Zeitgleich bricht Brian Nichols (David Oyelowo) aus seiner Zelle in einem Gerichtsgebäude aus. Er ist wegen Vergewaltigung verurteilt. Während seiner Flucht verletzt und tötet er mehrere Menschen ohne mit der Wimper zu zucken. Wieder in Freiheit zieht es ihn zunächst zu seinem neugeborenen Sohn, doch dort kreuzt auch die Polizei bald auf. Ihm wird schnell klar, dass seine ehemalige Freundin nichts mehr mit ihm zu tun haben möchte.

Deshalb fährt er ziellos weiter und stößt zufällig auf Ashley. Er bedroht sie und nimmt sie in ihrer eigenen Wohnung gefangen. Verzweifelt versucht die junge Frau zunächst, eine Fluchtmöglichkeit zu finden. Doch schon bald muss sie sich mit der Situation abfinden und sich ihrem Schicksal ergeben. Nach und nach kommen sich die beiden näher – sowohl auf menschlicher, als auch auf spiritueller Ebene. Denn sie verbindet mehr, als sie glauben. Wie es mit der Geiselnahme weitergeht und ob Nichols am Ende gefasst werden kann, wird sich zeigen.

Eine wahre Begebenheit

Mit diesen Worten wollen viele Filme Zuschauer gewinnen und einen realen Bezug schaffen. Und natürlich trägt es enorm zum Spannungsaufbau bei, sich vorzustellen, dass diese Geschichte sich wirklich in ähnlicher Form zugetragen hat. In diesem Film wurden sogar die Originalnamen der Protagonisten beibehalten. Damit es noch authentischer wirkt, waren zusätzlich im Abspann weitere interessante Informationen über den Vorfall und Bilder oder Videos der Beteiligten zu sehen. Dadurch wurde das reale Geschehen sehr gut in den Film integriert.

Die Tiefe fehlt

An sich behandelt der Film ein sehr spannendes Thema: eine Täter-Opfer-Beziehung. Doch leider kratzt er an vielen Stellen nur an der Oberfläche. Besonders Hintergründe und psychologische Prozesse bleiben oft im Dunkeln. So wird für die Ermittlungen zwar der behandelnde Psychologe von Nichols befragt. Jedoch erzählt dieser nur, sein Patient behaupte, die Tat nicht begangen zu haben. Dieser interessante Punkt wird jedoch nicht näher behandelt, im Gegenteil: Danach hört man nichts mehr davon, weder von den Ermittlern, noch von Nichols selbst.

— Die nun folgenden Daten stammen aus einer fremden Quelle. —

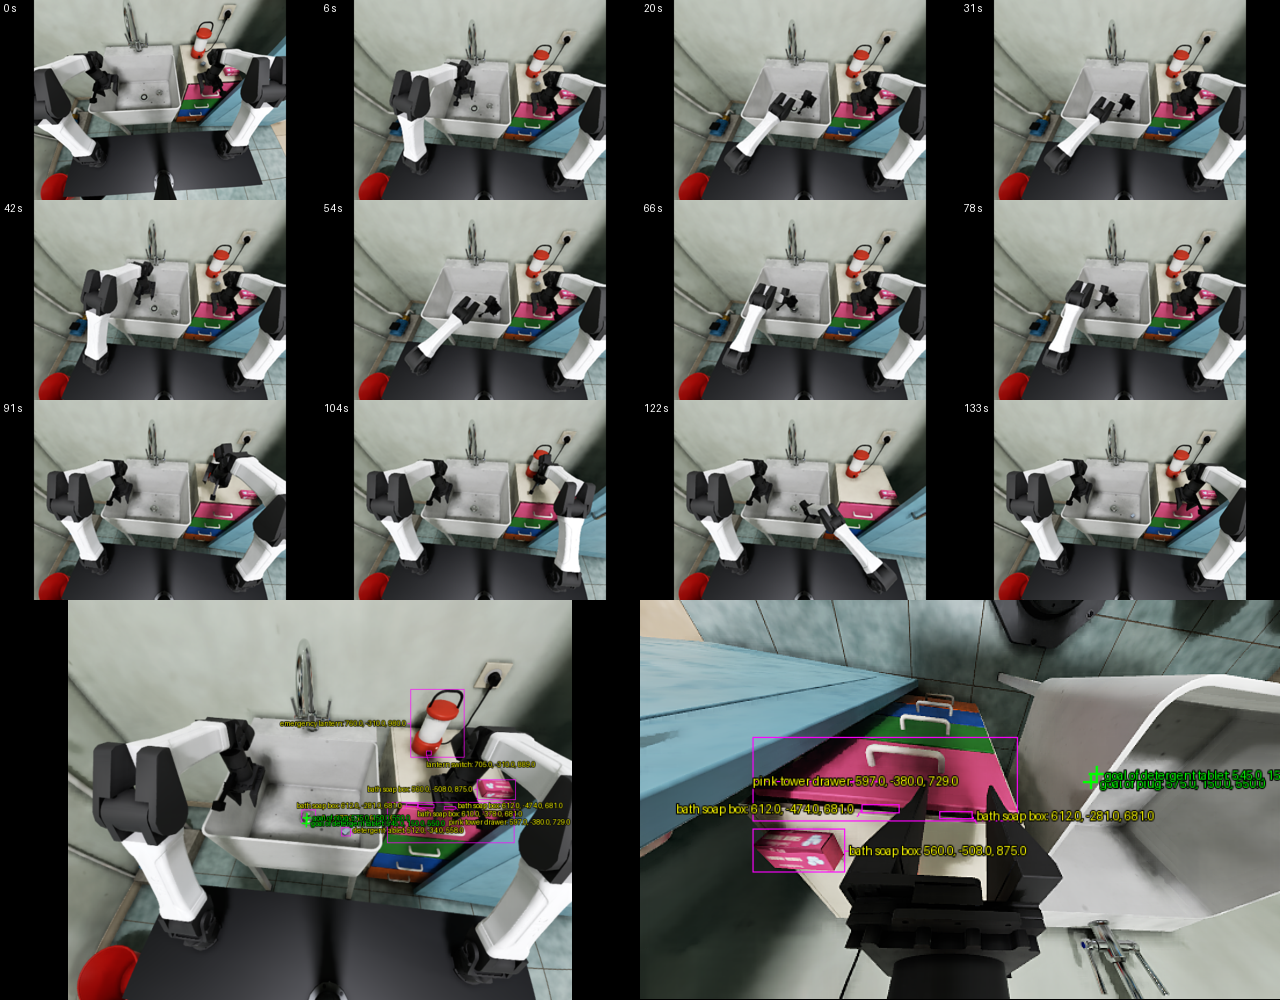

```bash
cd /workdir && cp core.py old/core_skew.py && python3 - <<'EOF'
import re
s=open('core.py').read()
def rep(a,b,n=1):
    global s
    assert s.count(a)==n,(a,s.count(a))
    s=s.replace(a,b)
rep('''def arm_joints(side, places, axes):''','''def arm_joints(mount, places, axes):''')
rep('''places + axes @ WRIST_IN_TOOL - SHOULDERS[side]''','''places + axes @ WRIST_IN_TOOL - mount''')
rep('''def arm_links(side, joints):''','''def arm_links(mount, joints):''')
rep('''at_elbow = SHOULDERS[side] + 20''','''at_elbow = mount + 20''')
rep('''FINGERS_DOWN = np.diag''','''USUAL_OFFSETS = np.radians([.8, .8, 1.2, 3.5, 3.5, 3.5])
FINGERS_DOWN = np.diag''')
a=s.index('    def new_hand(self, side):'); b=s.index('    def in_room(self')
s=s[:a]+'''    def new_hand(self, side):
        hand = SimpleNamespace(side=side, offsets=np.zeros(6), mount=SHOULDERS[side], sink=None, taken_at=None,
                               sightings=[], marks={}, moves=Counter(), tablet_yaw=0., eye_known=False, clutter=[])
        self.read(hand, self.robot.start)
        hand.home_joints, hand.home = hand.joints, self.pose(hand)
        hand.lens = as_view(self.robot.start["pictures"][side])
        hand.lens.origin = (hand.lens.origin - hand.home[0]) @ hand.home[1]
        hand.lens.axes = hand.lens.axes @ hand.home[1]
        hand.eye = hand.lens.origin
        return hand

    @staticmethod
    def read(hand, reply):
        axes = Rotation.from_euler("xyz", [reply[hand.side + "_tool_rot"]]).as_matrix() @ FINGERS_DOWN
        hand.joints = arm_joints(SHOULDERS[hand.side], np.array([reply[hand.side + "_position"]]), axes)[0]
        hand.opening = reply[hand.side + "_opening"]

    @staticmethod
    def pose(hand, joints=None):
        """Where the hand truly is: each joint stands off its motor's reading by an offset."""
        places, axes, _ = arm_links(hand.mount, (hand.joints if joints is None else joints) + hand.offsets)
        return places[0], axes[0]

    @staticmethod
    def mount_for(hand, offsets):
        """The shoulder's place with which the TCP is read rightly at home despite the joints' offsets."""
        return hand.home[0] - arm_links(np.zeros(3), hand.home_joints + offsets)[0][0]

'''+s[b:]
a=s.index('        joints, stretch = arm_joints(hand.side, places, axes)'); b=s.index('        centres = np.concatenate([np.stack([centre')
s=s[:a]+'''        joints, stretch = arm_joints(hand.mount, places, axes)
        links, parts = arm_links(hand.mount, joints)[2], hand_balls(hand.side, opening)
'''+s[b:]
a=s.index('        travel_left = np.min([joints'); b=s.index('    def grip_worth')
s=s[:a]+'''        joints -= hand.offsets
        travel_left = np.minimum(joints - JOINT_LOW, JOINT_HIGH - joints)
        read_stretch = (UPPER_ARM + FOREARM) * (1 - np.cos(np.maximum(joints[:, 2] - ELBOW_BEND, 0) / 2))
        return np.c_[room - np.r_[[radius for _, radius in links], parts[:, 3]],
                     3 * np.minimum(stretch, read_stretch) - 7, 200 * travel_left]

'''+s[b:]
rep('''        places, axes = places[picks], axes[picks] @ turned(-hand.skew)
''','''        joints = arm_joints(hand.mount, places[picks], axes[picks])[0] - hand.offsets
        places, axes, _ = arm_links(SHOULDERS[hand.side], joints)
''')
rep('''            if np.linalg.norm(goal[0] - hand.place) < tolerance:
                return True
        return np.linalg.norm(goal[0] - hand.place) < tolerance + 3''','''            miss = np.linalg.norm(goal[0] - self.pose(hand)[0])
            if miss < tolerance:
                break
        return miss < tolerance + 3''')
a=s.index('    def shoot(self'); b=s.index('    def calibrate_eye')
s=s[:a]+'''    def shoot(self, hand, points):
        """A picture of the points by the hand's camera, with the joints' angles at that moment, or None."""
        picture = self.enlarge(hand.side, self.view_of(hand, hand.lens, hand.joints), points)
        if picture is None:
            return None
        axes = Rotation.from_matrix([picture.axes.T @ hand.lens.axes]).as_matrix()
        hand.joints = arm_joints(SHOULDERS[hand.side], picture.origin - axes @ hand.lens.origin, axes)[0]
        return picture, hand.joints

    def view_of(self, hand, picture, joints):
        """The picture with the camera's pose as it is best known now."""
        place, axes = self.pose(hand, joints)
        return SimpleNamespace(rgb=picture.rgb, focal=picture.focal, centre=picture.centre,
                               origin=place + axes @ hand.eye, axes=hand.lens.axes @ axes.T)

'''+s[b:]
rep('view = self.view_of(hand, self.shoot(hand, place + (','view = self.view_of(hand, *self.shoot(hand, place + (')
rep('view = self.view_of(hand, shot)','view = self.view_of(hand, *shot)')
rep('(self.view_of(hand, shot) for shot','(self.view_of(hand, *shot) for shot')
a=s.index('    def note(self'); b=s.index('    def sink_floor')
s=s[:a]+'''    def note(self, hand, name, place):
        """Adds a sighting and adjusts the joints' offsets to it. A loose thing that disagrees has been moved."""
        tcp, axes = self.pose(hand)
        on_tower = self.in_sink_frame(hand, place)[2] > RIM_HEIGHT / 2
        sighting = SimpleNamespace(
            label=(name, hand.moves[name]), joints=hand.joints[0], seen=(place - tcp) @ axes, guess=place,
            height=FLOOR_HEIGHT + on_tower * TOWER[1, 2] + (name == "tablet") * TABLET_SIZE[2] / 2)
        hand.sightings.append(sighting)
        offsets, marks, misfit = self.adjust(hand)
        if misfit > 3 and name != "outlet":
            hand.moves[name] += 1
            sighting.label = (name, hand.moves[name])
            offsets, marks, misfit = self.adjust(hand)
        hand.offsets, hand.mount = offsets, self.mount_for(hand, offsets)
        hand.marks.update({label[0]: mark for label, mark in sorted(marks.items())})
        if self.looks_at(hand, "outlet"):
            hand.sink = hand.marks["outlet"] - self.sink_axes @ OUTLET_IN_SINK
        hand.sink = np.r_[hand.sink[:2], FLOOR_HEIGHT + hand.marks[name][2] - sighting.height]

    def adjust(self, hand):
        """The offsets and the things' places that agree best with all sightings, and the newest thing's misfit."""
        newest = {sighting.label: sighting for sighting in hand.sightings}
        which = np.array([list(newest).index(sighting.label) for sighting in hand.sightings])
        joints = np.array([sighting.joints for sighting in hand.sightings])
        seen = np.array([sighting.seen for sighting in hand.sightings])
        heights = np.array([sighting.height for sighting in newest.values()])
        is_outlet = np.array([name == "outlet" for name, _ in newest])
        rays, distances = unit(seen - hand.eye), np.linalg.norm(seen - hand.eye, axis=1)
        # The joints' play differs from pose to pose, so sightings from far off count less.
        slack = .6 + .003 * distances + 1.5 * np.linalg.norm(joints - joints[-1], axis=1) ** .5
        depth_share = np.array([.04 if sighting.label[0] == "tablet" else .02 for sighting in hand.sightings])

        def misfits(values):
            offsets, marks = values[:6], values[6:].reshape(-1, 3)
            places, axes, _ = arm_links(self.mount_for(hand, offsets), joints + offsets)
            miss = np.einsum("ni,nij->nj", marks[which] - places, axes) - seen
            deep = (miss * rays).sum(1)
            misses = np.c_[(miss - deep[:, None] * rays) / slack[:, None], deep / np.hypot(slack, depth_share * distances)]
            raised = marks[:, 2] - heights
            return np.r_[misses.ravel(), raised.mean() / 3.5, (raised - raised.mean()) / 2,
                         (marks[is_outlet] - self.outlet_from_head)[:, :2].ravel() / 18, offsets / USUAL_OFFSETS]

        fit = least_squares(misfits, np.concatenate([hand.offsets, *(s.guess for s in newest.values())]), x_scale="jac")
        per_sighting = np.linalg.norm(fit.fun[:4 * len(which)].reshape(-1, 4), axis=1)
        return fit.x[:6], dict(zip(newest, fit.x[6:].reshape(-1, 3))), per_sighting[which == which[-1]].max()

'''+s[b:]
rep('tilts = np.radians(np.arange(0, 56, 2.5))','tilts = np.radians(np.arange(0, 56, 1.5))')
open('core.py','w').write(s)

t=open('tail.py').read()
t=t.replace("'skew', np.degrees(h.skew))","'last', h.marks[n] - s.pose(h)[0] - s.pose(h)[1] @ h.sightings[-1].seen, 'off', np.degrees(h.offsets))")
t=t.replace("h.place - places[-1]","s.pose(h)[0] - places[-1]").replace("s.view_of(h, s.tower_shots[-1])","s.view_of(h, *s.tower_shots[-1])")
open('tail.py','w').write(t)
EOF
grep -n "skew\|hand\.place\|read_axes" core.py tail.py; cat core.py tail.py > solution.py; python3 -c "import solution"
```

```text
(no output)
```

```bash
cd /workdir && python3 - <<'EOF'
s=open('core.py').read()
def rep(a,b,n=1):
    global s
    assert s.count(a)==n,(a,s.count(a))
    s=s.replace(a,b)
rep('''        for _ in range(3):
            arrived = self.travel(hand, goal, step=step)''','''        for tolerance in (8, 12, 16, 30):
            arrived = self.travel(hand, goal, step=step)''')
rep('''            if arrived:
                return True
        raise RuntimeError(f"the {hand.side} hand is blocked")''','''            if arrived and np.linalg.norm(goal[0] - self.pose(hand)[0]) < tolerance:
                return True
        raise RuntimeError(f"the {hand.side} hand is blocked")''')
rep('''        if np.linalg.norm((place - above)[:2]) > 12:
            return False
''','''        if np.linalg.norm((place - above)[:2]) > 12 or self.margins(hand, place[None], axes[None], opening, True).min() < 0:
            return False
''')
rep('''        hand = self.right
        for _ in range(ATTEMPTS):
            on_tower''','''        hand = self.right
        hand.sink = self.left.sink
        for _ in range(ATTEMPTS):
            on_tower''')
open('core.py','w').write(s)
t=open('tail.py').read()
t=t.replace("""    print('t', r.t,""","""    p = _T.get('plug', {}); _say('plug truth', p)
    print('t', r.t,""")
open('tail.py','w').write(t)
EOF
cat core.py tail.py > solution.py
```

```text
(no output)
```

Auch die Beweggründe beider Protagonisten bleiben sehr oberflächlich. Man versteht als Zuschauer nicht, was Nichols dazu gebracht hat, jemanden zu vergewaltigen oder gar umzubringen. Aber auch Ashleys Lebensgeschichte wird nur angerissen. Man bekommt zwar einen Eindruck von ihrer derzeitigen Situation, erfährt jedoch nicht, wie es dazu gekommen ist. Deshalb gestaltet es sich im Allgemeinen als sehr schwierig, sich in die Personen hineinversetzen zu können.

Die richtige Mischung

Im Gegensatz zu den Figuren ist die Handlung in sich stimmig, da verschiedene Stränge langsam immer mehr miteinander verflochten werden. Auf der einen Seite steht Ashley, die nicht mit ihrem Leben zurecht kommt. Auf der anderen befindet sich Nichols, der vor der Polizei flieht. Dazwischen steht der ermittelnde Kommissar, der den beiden immer mehr auf die Spur kommt. Leider sind jedoch viele Ereignisse auch recht vorhersehbar, wodurch nie wirklich Spannung entstehen kann. Dennoch ist der Film an vielen Stellen unterhaltsam und berührend oder actionreich. Eine gute Mischung also, die viele Geschmäcker vereint.